Okay, but which sacraments? Which cases? Well, that’s where things get tricky, and as Cardinal Schonborn says: “For this purpose [the pope] does not offer us case studies or recipes.”
No, and he doesn’t give “case studies” to Mr. Rocca at the Wall Street Journal either. He certainly sends no case studies off to the inbox of One Vader Five. Much as Mr. Skojec wants to tell us that the pope gave a “straightforward affirmation” that the divorced and remarried may just line up to receive the Eucharist, the pope says nothing of the sort. What he does say is that each case is its own and local pastors must discern the best way to bring this couple or that couple into fuller participation in the Church.
But the pope, in his exhortation, is at pains to point out that it would be a “grave misunderstanding” (AL 300) to think that priests can just go around “making exceptions” to Church law. He says this. §300. Seek and ye shall find.
So what, then, are these “possibilities,” which did not exist before but do now, for access to “the sacraments”? The pope said possibilities exist. Here a possibility, there a possibility, everywhere a possibility possibility. (Do you notice, by the way, how in the minds of some the word “possibility” gets transmogrified into “absolute immediate certainty”?)
The pope does not say. I can think of one: The annulment process has been made easier now, ever since the motu proprio he issued last year. Remember Mitis Iudex? The pope reformed the process. Annulments are now easier and quicker to grant. So there’s one “possibility.”
In truth, the pope can not answer the question any more specifically than he does, because the whole point is that each case is its own. There is no such thing as a flowchart into which you can plug all the data and watch it come back “communion” or “damnation.” So a couple in an irregular union needs to get into that dirty business of talking to their priest, explaining their situation, and discerning what hinders them from the Eucharist and what they need to do if they want to return.
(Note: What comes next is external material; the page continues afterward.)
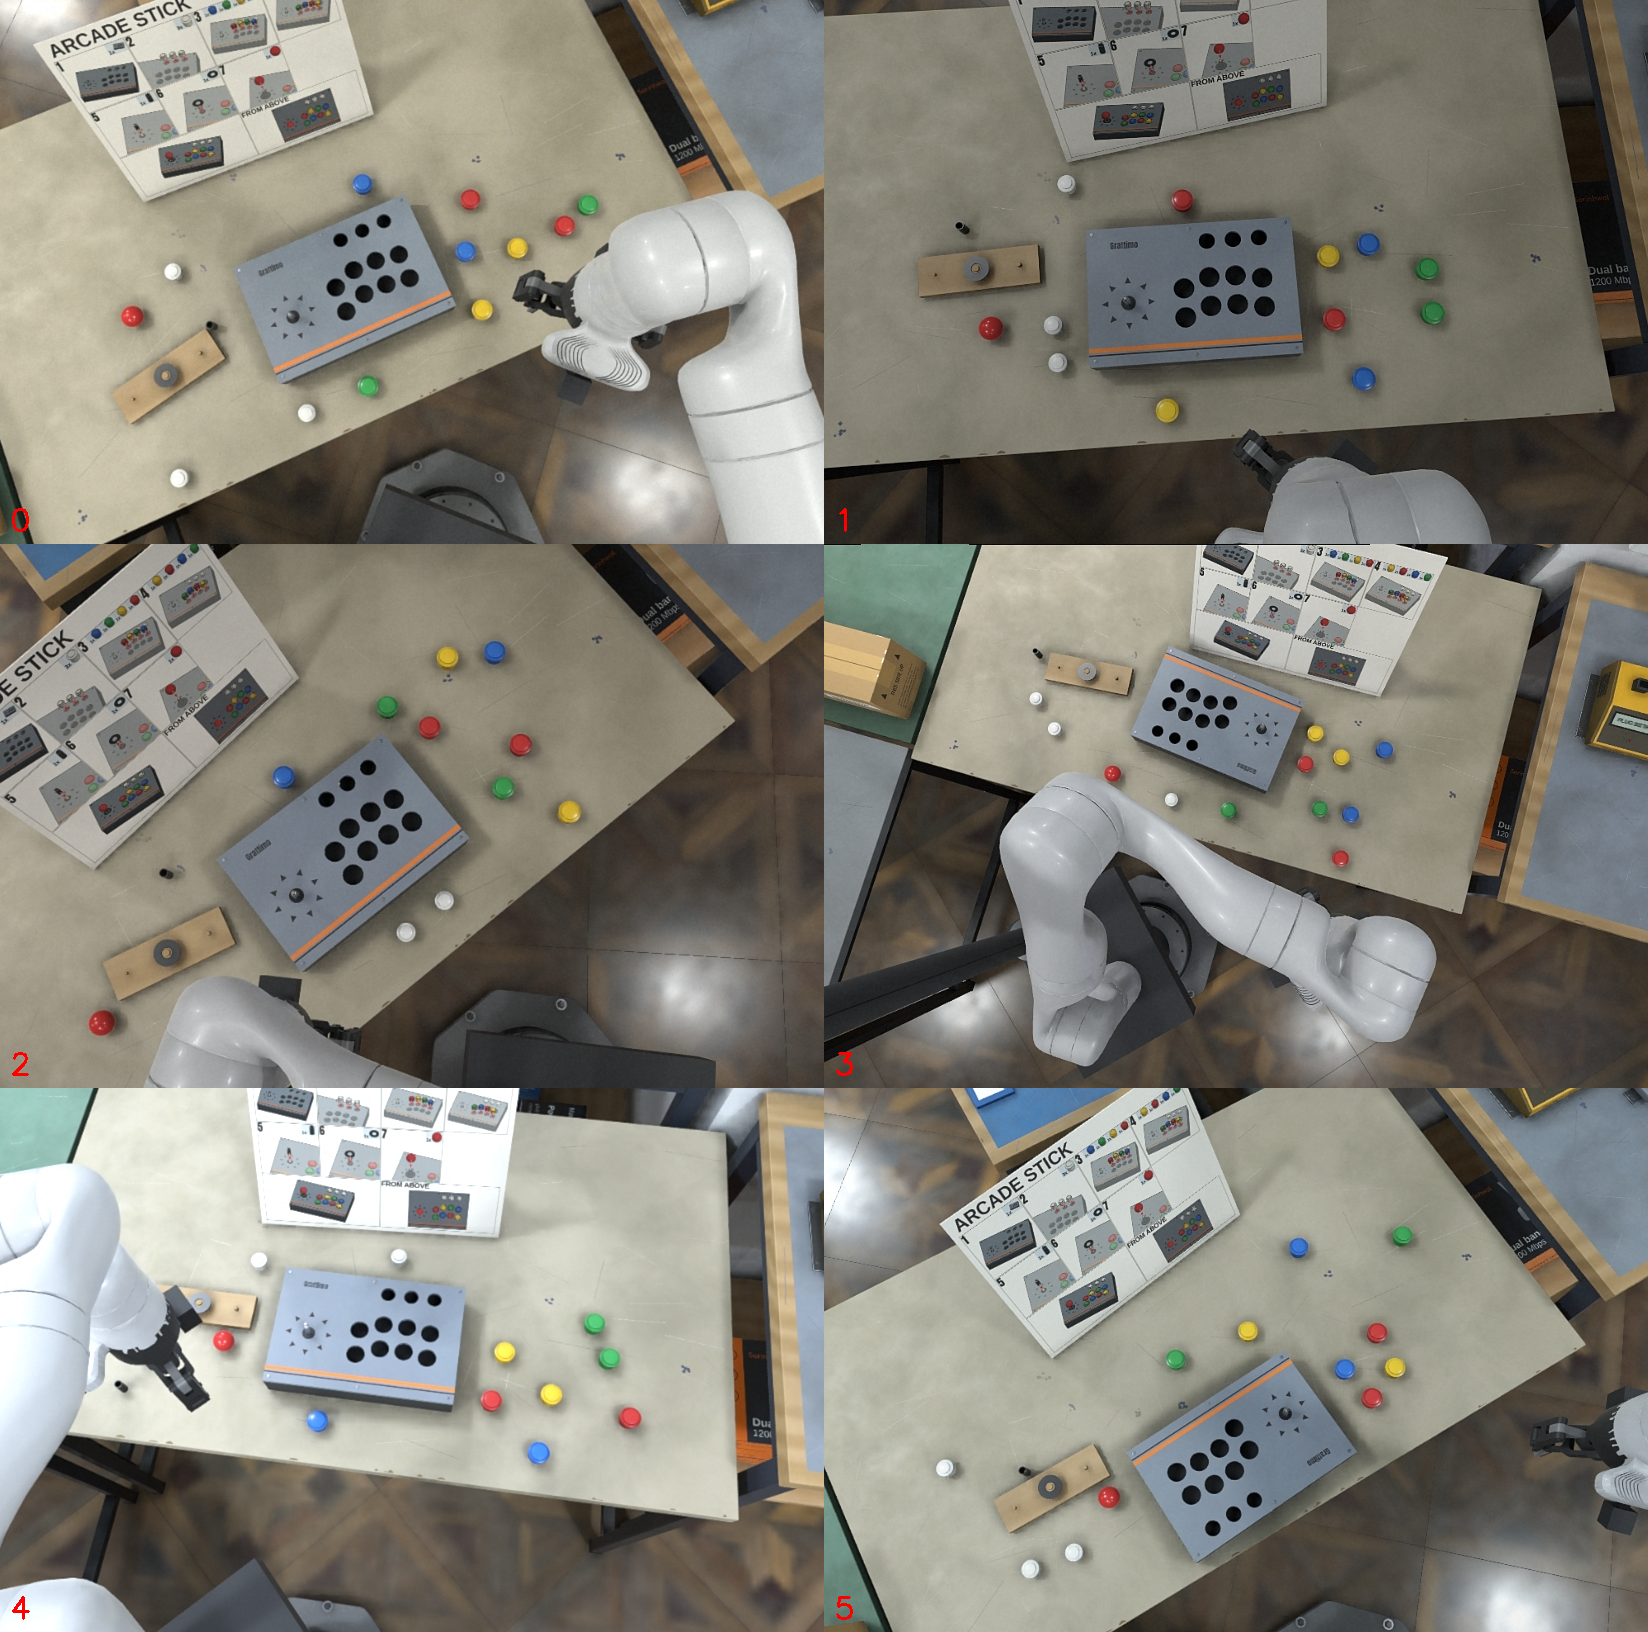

At no point, not one, does the pope say that Church law can just be disregarded as part of this discernment. In fact, the pope says that any such notion is—I will say it again—“a grave misunderstanding.” (§300. Check it out.)
Pastors who deal with couples in irregular unions all the time know that each case is its own and requires its own individual response and discernment. Absolutists like Mr. Skojec are scandalized by the real world.